Nielsen Media Research appears to have won a pivotal battle in the war-if not the war itself-against its Local People Meter service, which critics say tends to undercount viewing by Hispanics and African Americans.
TelevisionWeek has learned that the television committee of the Media Rating Council, the research and audience measurement watchdog organization, voted July 30 in favor of conditional accreditation of Nielsen’s Los Angeles LPM sample. The MRC asked Nielsen for a plan to address a handful of issues raised by an Ernst & Young audit of the Los Angeles LPM sample.
“We expect to deliver that plan Monday,” Nielsen spokesman Jack Loftus said late last week, when he confirmed the action by the MRC, which had urged its members not to talk publicly about what happened at the July 30 meeting.
According to sources who insisted on not being quoted or identified, Nielsen likely will carry the word “conditional” on its accreditation until the scheduled annual audit of the meter-only sample in 2005, but the MRC vote amounts to full accreditation. Over the months Nielsen will return to the MRC periodically with updates on progress on the L.A. sample issues, which range from fault rates in mid-teen percentages to categorization of languages spoken in homes participating in the new meter-only sample.
But Nielsen is likely to be free within days to put the MRC seal of approval-a check mark symbol-on the data produced from the Los Angeles LPM sample as of this week. The dismantling of the old diary-meter sample in Los Angeles began last week.
And Nielsen will be wrapping the Los Angeles LPM sample into the National People Meter sample as scheduled on Aug. 30. New York and Chicago LPM samples are to be added Sept. 27 to the national sample, which is expected to total 10,000 homes by the time Atlanta goes to the LPM system in mid-2006.
That would be the swiftest accreditation yet for an LPM sample. Nielsen launched the first LPM service in 2002 in Boston but did not receive accreditation until several months later. The MRC withheld accreditation when Nielsen launched its LPM service in New York June 3 but is expected to reconsider accreditation, perhaps as early as late August.
No accreditation vote has been set in Chicago, where Nielsen rolled out the LPM service last Thursday. Public and political protest in the Windy City has been less strenuous than the pitched battles waged in New York, Los Angeles and Washington in an attempt to delay Nielsen’s LPM timetable, which calls for the top 10 markets to be switched to the LPM service by late 2006.

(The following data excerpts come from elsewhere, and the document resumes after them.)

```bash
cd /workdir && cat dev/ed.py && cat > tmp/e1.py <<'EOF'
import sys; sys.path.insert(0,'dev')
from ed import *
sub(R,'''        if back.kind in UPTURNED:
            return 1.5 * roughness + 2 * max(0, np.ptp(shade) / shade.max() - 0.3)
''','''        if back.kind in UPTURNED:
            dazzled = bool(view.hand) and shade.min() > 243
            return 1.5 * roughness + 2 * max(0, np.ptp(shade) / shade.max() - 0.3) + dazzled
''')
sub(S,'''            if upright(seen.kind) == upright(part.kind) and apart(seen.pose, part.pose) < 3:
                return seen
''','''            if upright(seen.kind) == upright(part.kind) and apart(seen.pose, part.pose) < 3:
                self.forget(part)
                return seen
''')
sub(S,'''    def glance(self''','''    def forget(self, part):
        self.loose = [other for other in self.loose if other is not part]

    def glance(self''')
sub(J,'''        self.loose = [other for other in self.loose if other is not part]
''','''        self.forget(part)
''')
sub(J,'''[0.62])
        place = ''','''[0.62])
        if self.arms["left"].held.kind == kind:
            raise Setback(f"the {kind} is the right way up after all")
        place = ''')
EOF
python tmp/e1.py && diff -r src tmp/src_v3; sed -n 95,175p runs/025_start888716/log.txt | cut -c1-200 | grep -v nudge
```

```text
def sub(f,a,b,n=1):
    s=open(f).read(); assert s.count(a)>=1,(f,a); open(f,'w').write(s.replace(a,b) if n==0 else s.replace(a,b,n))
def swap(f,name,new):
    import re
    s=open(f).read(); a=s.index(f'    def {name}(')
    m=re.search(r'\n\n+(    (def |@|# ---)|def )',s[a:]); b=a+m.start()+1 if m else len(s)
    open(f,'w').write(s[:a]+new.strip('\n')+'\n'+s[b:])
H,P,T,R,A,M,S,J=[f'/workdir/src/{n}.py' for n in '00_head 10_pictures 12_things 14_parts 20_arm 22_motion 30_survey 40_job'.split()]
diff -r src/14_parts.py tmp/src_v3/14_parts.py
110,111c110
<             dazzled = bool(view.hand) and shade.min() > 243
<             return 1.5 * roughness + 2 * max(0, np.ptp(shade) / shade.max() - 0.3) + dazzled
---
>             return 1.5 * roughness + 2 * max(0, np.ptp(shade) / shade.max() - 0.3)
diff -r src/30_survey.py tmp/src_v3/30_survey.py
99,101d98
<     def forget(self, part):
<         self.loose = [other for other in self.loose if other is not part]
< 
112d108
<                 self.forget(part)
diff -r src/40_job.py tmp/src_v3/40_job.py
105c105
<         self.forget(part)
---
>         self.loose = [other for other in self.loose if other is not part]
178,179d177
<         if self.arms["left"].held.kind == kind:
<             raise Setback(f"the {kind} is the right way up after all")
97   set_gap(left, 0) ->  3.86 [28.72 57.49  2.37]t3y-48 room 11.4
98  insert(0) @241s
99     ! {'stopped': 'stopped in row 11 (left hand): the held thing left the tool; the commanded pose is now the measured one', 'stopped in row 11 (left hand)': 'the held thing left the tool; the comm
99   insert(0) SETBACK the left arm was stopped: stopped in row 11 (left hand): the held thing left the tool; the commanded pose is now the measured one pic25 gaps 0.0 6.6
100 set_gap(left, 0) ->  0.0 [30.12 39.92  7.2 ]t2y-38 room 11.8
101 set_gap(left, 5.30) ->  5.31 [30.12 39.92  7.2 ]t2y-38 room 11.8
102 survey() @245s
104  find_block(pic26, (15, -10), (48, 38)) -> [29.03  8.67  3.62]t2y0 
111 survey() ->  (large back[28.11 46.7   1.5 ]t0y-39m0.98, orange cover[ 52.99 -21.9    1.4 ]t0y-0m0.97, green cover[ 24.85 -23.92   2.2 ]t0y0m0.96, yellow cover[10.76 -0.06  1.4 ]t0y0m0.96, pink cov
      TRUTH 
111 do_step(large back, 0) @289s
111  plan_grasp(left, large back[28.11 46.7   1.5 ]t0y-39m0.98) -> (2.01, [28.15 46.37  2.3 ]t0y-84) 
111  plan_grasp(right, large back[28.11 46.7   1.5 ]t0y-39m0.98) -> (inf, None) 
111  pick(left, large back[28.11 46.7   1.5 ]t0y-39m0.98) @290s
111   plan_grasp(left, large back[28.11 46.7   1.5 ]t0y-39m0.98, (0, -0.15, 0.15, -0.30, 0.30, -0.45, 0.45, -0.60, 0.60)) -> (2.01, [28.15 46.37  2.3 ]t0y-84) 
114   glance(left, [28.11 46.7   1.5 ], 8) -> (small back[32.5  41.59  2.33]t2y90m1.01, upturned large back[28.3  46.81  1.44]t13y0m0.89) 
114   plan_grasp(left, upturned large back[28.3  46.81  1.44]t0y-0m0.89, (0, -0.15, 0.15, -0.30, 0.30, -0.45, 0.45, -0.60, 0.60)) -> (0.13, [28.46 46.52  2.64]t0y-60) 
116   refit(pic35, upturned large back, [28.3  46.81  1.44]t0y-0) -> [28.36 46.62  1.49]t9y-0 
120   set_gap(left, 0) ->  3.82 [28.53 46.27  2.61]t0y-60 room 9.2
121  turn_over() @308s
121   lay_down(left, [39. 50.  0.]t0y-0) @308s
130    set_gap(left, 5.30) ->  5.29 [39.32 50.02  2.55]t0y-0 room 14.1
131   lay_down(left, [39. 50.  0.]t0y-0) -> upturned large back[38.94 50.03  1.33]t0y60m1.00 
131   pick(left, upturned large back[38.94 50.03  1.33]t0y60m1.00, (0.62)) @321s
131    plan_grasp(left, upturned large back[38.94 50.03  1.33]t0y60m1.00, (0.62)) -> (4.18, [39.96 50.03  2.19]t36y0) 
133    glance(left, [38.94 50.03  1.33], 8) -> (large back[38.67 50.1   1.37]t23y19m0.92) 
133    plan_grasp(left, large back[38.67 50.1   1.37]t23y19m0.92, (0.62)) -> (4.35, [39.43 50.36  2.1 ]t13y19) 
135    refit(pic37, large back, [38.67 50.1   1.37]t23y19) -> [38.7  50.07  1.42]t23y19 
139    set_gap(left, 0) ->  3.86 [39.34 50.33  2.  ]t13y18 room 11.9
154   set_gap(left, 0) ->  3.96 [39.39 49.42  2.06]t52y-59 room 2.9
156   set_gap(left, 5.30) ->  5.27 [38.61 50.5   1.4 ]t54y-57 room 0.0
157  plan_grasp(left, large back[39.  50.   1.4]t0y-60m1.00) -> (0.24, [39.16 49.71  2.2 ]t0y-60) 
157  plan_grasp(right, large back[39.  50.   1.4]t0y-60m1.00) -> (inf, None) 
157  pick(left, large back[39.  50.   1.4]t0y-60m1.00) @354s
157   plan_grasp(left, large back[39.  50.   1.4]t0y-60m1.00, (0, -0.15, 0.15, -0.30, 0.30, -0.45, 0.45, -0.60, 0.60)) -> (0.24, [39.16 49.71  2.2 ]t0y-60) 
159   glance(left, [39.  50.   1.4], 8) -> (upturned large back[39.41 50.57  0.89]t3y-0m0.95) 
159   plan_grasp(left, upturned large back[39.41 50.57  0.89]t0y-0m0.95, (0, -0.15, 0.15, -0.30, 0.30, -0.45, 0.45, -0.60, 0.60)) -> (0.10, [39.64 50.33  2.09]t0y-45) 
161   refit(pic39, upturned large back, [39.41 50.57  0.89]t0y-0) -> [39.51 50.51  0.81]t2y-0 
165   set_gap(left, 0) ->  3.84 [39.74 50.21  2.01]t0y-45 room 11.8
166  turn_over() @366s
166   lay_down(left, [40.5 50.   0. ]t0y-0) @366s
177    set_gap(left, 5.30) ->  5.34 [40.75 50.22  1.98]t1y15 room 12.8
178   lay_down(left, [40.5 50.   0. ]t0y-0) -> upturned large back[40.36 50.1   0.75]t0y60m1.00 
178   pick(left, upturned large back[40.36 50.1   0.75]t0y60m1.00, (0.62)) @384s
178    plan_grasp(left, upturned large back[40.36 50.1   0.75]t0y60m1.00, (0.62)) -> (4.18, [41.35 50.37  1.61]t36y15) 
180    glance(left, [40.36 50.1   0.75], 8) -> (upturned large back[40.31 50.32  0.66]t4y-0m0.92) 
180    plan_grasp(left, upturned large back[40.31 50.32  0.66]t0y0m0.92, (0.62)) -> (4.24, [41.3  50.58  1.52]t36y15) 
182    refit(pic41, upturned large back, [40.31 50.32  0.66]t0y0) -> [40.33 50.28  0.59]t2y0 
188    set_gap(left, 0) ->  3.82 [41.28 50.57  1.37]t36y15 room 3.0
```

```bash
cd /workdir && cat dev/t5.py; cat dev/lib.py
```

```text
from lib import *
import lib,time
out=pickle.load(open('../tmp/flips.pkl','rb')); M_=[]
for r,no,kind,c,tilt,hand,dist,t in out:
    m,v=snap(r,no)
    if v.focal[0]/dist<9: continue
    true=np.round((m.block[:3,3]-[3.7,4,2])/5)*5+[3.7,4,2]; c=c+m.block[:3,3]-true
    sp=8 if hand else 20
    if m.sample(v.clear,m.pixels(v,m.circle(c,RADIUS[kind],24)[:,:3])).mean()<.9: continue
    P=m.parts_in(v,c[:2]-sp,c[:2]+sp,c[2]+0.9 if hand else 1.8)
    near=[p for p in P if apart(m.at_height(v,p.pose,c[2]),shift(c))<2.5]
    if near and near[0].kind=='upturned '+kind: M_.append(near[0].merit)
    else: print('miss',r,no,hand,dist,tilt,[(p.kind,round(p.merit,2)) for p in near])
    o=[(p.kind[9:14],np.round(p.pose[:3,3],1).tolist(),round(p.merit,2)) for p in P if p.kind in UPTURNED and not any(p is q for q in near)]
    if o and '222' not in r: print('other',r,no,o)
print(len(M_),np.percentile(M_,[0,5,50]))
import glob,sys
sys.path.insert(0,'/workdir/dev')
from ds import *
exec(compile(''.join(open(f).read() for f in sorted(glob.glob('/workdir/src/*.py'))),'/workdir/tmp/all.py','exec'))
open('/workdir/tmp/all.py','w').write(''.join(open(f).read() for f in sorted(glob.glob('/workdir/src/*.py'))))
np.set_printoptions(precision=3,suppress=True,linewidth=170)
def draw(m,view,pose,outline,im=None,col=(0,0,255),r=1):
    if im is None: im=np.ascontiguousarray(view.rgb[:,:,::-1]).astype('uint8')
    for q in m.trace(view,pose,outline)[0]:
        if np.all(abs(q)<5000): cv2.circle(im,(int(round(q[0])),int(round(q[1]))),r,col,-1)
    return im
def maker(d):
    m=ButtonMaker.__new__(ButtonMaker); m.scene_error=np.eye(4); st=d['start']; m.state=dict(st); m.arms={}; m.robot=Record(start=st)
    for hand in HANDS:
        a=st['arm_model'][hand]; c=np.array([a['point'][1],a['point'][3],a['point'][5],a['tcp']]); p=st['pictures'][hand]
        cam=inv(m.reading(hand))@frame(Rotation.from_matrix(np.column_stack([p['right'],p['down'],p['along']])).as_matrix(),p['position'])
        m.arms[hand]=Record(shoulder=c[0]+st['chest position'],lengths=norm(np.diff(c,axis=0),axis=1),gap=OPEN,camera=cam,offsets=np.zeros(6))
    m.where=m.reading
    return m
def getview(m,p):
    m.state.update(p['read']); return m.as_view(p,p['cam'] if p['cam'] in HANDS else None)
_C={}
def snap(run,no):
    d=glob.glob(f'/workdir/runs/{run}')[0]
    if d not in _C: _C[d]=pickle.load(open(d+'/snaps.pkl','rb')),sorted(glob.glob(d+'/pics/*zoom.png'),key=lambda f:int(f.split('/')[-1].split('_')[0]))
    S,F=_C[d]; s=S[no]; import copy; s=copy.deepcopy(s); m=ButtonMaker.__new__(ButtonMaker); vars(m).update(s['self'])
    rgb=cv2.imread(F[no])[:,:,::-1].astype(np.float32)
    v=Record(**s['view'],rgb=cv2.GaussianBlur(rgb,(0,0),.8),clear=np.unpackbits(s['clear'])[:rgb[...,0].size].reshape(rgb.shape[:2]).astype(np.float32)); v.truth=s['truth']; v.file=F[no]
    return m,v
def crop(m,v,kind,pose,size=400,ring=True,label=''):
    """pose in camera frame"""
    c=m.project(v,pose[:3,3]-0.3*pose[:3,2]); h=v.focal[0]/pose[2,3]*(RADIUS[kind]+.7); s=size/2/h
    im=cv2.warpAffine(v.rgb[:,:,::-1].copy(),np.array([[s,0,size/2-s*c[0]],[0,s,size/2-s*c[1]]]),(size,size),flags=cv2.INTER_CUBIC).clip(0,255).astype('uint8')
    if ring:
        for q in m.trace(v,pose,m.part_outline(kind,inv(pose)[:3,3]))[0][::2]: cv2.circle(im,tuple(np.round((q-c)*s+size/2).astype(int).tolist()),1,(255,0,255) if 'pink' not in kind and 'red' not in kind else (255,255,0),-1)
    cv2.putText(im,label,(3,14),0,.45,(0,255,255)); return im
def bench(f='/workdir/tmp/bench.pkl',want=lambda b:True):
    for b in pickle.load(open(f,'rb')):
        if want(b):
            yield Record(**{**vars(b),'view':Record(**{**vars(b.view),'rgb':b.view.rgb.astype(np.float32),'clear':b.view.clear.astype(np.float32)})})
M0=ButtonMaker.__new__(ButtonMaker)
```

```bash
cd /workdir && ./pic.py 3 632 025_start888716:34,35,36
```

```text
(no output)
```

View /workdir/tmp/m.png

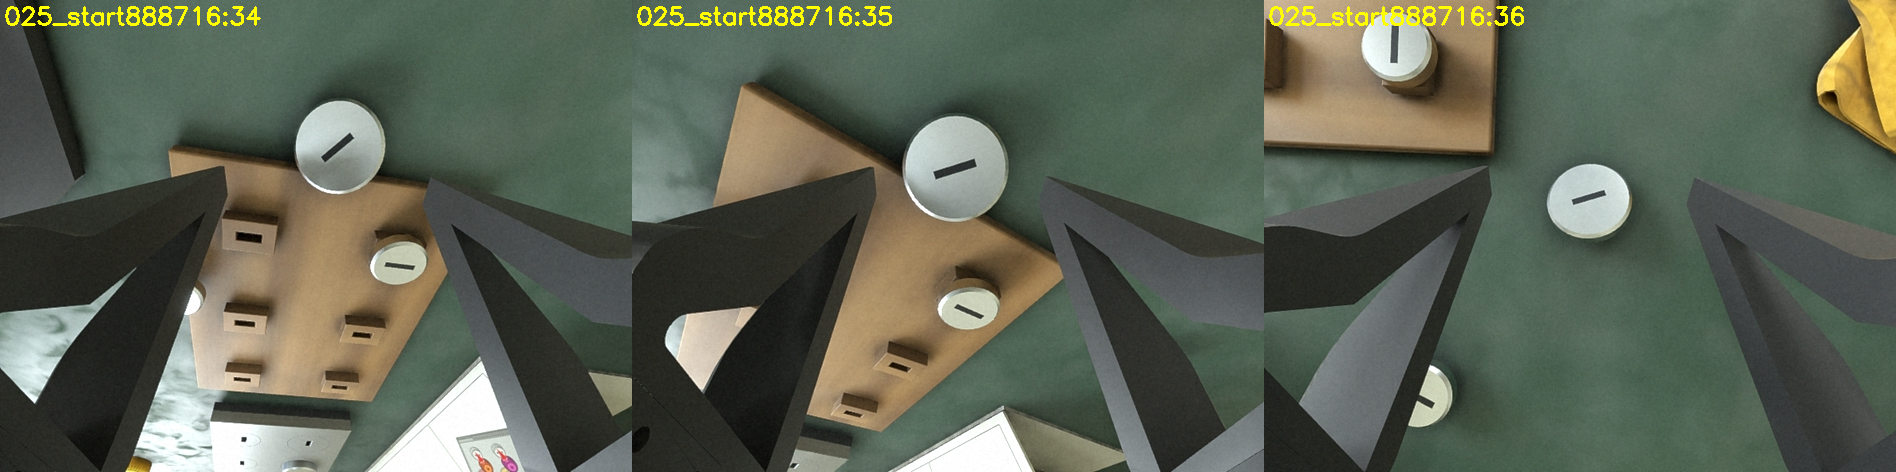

The opposition has been spearheaded by Don’t Count Us Out, a coalition of advocacy groups and News Corp. News Corp. is the parent company of Fox Television Stations, which fired the first shot at Nielsen’s LPM plans last spring after seeing early LPM data in New York reflecting ratings losses of as much as 25 percent for ethnic-appeal programming aired on Fox-owned UPN stations in New York, Los Angeles and Chicago.
Nielsen was asked by some of its clients, most notably Univision, to hold off until LPM samples settled down. Univision filed suit charging Nielsen with “unfair, unlawful and deceptive business practices” and asked for an injunction to delay the July 8 launch of LPM service in Los Angeles. The Los Angeles Superior Court denied the Spanish-language network’s request for an injunction. A hearing on Nielsen’s petition for the court to toss out the broader Univision suit is set for Aug. 9.
Some sources said that the MRC’s Los Angeles vote-in which Univision and News Corp. are said to have participated-is a signal the industry is now, with some exceptions, ready to make the transition to the LPM service as the benchmark-with the caveat that Nielsen needs to improve performance in some areas.
Those sources said that the process has worked and has produced a better service than what would have evolved by now had Nielsen not had to roll back its timetable to tweak and defend its samples and methodology.
Others said that the strongest signal sent by the MRC’s July 30 vote is that Nielsen is once again in control of the process.